Stephen Short (died 2015) was a British record producer who also operated Ping Pong Music, an artist management company. Songs he worked on went on to become chart-topping singles that had won Grammy Awards, Academy Awards, and Golden Globe Awards.

== 1976–1991: Early years ==
Stephen Short started his career in the music industry in 1976 at Trident Studios in London, UK. Working with musicians such as Kirk Allen and his band Elixir, Marc Bolan, Echo & the Bunnymen, Genesis, Paul McCartney, Peter Gabriel, Queen and Wings, Short went from being a teaboy to becoming senior engineer within two years. One of his earliest production credits is the 1978 Donna Summer song "Last Dance", which he had mixed and had contributed his own back-up vocals. The song went on to win an Academy Award and a Golden Globe for Best Original Song. In 1980, at the age of 24, Short created an investment group with three other investors and purchased Trident Studios. Employing a staff of thirty people, Short and his team became some of the most sought-after producers and engineers in the music industry.
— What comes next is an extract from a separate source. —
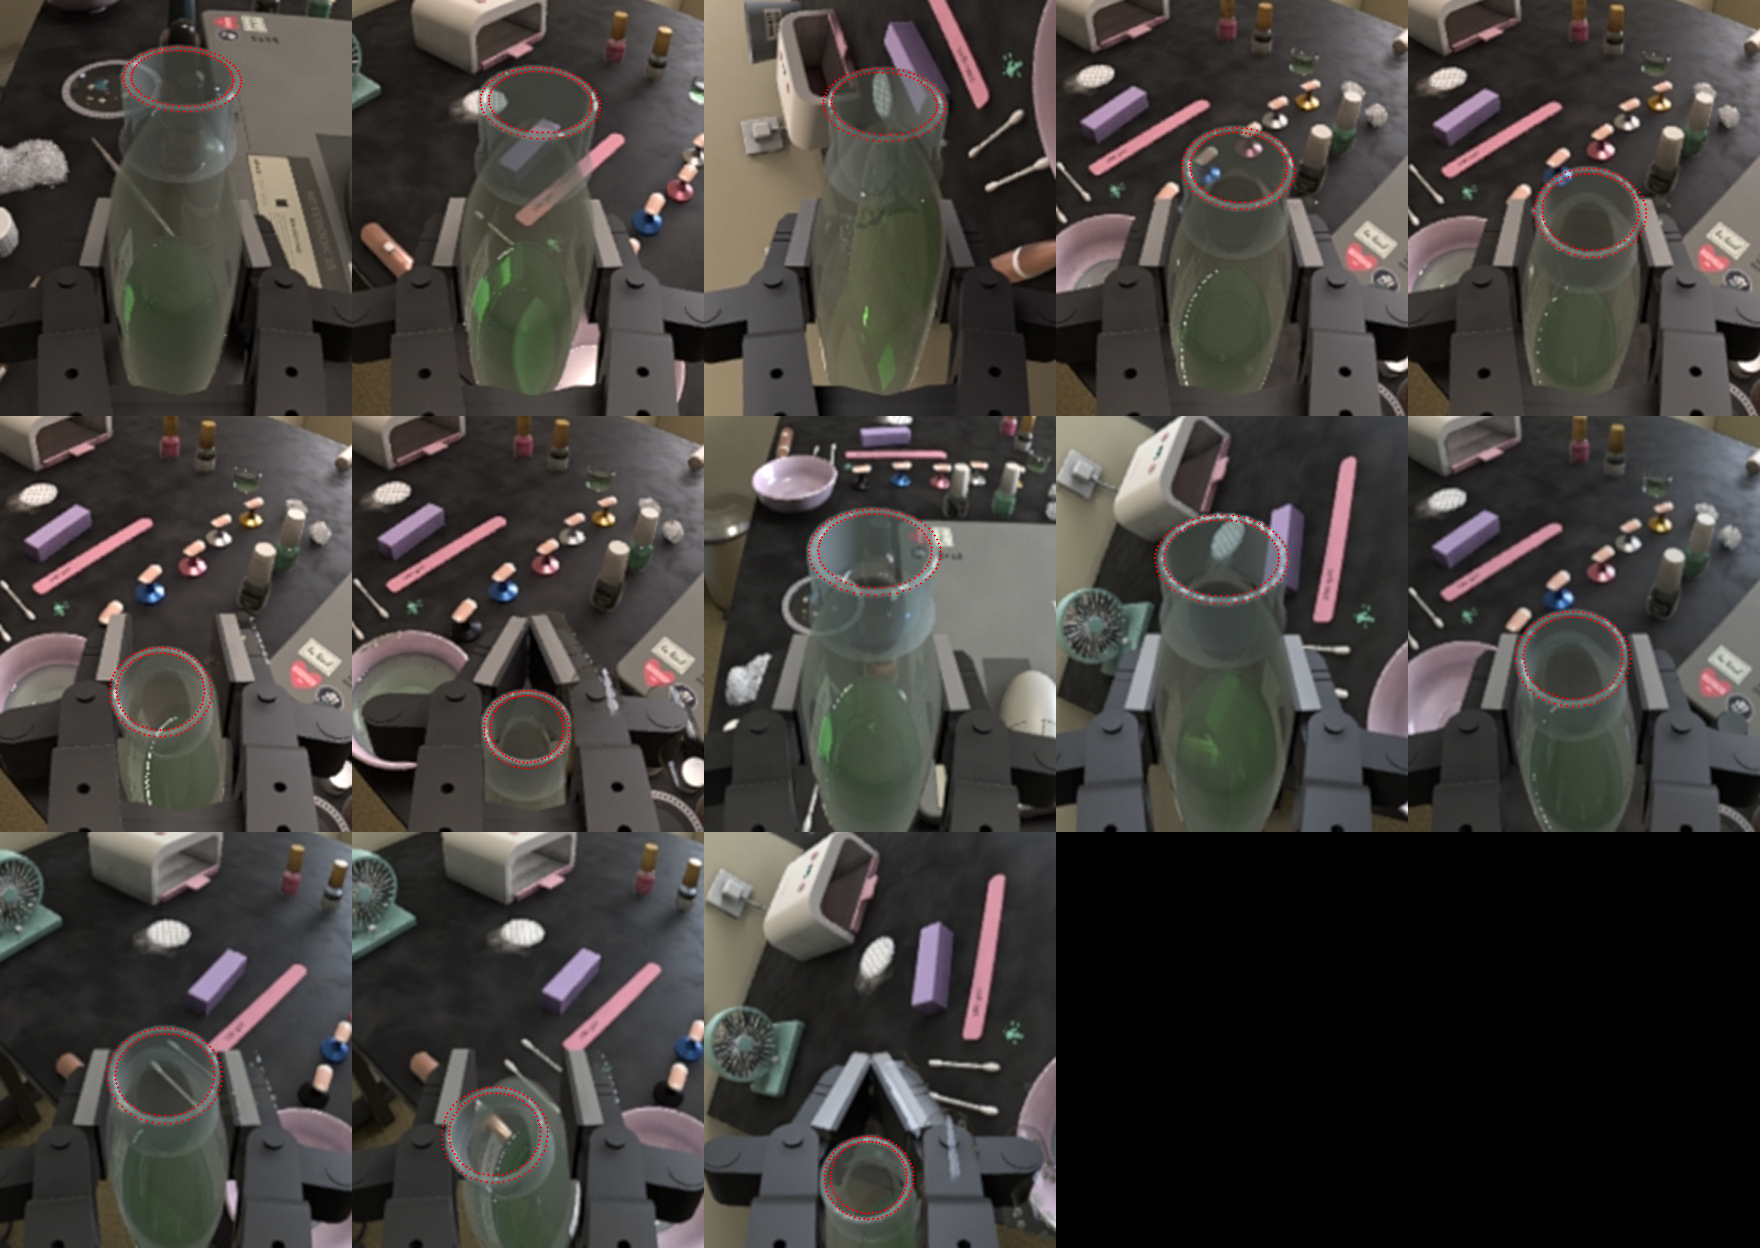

== 1992–2000: Shift to US production ==
In early 1992, Short was invited to the United States to discuss the possibility of opening a US branch of Trident Studios. Following several meetings, Short decided to rather focus on production and to move on from the studio ownership business. After spending a brief amount of time in Los Angeles, California, Short traveled across the United States answering requests to become involved in many different musical projects. During this phase of his career, Short worked with popular musicians such as Remy Zero as well as Phil Collins. Short was awarded a Grammy for his work with the Christian band dc Talk and another Grammy for his work with Chaka Khan. Over the years, Stephen continued producing for major labels such as Epic Records, Capitol Records, and many others. In 1997, the band Ben Folds Five released the song "Steven's Last Night in Town", which is based on Stephen Short's friendship with Ben Folds.

== 2001–2015: Artist management ==
Identifying a need to develop and nurture young artists, Short formed a production & management company. In 2001, Short signed a band he discovered and managed called Limousine to Jimmy Iovine of Interscope Records. Eighteen months later, Short discovered a group called Augustana, and signed them a two million dollar deal with Sony and EMI publishing. In the mid to late 2000s, Short had developed more emerging artists including This World Fair Windsor Drive and Camera Can't Lie.

== Death ==
In the summer of 2015, Short announced he had been battling colon cancer for two years. He died on 9 July 2015.